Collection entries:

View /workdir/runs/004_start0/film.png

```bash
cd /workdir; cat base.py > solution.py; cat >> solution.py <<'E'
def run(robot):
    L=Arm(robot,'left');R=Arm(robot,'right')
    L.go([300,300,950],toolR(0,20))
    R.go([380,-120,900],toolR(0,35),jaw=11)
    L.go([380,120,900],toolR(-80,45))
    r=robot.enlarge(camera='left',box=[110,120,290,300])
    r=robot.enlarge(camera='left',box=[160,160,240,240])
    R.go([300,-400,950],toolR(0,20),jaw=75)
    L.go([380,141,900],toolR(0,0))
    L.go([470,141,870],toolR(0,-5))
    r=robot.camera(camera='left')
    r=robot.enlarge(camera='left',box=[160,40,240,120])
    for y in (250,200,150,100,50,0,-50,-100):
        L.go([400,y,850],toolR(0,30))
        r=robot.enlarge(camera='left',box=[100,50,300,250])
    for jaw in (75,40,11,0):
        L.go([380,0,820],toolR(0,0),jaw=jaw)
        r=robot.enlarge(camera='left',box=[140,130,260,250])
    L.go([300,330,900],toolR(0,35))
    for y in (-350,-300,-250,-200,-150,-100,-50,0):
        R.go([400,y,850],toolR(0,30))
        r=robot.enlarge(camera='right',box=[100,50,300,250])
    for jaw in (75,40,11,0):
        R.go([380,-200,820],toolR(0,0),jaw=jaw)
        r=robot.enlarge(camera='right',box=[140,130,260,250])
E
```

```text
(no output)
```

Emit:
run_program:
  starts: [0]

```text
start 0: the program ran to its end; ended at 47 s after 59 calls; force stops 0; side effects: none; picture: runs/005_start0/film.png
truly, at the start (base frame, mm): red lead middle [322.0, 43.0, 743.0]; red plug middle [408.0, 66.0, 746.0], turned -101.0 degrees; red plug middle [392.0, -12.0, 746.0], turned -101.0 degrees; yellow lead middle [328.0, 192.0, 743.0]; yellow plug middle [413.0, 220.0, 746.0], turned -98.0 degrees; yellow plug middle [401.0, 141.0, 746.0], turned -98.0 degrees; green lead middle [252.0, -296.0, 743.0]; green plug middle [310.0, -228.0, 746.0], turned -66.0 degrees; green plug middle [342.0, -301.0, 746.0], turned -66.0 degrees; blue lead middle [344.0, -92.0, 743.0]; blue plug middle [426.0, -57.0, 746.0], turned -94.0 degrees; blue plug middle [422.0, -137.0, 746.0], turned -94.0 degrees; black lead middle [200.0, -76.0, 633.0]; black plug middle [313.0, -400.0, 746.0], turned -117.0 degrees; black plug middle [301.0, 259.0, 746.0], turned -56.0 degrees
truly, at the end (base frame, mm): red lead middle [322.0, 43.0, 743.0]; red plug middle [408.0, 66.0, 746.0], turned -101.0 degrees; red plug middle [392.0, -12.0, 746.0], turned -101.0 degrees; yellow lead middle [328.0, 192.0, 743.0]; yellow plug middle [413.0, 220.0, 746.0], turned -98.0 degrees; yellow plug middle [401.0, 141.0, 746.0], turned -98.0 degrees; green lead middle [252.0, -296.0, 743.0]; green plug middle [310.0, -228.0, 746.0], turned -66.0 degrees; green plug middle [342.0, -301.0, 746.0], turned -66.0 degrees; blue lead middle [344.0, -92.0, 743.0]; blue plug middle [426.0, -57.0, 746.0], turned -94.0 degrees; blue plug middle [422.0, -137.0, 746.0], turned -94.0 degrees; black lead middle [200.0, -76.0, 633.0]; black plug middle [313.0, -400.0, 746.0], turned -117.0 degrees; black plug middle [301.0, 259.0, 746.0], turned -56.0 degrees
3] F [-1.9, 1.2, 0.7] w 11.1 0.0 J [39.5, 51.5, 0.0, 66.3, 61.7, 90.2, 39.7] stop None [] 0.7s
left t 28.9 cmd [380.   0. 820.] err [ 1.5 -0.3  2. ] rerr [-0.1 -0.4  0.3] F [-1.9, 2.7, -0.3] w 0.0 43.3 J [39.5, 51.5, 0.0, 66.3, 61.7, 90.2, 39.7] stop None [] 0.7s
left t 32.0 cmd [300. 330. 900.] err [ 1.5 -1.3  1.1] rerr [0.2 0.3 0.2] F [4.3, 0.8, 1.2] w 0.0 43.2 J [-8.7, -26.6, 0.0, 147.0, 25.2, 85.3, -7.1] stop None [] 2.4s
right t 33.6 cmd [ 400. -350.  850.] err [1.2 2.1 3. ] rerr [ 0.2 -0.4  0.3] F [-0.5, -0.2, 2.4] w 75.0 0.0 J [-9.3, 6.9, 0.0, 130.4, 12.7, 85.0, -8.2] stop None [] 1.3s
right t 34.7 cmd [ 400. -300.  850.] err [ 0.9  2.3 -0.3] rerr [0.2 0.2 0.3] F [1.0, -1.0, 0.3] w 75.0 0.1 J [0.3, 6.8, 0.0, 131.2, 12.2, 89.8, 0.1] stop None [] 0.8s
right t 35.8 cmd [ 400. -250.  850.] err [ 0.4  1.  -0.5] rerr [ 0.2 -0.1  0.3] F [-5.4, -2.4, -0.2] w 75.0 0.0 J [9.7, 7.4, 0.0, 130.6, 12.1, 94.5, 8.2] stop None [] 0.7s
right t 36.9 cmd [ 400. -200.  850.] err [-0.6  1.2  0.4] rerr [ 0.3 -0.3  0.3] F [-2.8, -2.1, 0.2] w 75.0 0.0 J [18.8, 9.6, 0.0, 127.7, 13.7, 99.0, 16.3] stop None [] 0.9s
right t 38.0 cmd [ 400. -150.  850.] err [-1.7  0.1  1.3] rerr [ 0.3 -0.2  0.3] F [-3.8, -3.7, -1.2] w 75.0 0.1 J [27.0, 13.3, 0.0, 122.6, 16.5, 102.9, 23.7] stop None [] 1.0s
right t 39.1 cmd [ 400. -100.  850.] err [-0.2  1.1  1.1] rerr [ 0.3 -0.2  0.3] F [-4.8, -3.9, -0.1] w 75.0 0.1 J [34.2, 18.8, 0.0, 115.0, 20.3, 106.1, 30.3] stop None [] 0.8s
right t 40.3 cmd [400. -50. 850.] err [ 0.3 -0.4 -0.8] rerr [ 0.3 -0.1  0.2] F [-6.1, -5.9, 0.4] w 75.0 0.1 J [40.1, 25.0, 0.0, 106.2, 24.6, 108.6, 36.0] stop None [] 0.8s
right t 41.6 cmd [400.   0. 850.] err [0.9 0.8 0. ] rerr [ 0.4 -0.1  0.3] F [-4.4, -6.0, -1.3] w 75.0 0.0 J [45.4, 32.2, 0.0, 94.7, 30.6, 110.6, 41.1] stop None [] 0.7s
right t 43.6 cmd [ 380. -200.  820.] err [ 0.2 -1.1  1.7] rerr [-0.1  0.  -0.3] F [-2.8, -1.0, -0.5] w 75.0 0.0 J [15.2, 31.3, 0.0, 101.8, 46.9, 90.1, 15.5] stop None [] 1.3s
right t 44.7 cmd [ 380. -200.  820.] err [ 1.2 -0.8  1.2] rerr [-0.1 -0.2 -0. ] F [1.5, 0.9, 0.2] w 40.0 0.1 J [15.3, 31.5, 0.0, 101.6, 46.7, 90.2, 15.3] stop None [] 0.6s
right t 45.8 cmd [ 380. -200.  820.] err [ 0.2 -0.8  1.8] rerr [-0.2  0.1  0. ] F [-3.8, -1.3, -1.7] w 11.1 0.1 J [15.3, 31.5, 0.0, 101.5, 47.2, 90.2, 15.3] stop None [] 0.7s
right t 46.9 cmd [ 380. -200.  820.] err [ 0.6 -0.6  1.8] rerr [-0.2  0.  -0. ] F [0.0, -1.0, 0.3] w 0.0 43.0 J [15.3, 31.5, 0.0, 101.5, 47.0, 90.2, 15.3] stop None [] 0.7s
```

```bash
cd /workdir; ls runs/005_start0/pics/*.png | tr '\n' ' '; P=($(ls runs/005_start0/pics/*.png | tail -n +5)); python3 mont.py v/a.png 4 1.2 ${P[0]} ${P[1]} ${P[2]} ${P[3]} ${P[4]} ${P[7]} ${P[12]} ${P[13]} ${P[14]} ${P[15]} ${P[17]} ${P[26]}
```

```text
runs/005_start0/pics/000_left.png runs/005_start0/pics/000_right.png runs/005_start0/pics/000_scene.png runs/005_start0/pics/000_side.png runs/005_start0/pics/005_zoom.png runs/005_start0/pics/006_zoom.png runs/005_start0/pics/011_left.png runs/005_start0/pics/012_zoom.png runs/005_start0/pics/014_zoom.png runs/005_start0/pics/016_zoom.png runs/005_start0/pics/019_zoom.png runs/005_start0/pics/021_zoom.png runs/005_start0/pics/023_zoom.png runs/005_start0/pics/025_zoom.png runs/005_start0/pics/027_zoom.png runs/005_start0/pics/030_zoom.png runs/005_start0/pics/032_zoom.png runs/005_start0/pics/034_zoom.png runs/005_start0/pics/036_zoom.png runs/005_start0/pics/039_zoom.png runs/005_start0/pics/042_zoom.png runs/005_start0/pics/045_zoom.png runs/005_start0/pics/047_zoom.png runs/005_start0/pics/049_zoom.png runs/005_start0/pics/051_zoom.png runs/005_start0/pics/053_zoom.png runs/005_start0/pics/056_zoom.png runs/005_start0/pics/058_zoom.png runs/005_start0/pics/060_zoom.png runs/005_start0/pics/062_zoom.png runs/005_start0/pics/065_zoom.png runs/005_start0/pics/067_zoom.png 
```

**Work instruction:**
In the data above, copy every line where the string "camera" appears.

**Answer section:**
    r=robot.enlarge(camera='left',box=[110,120,290,300])
    r=robot.enlarge(camera='left',box=[160,160,240,240])
    r=robot.camera(camera='left')
    r=robot.enlarge(camera='left',box=[160,40,240,120])
        r=robot.enlarge(camera='left',box=[100,50,300,250])
        r=robot.enlarge(camera='left',box=[140,130,260,250])
        r=robot.enlarge(camera='right',box=[100,50,300,250])
        r=robot.enlarge(camera='right',box=[140,130,260,250])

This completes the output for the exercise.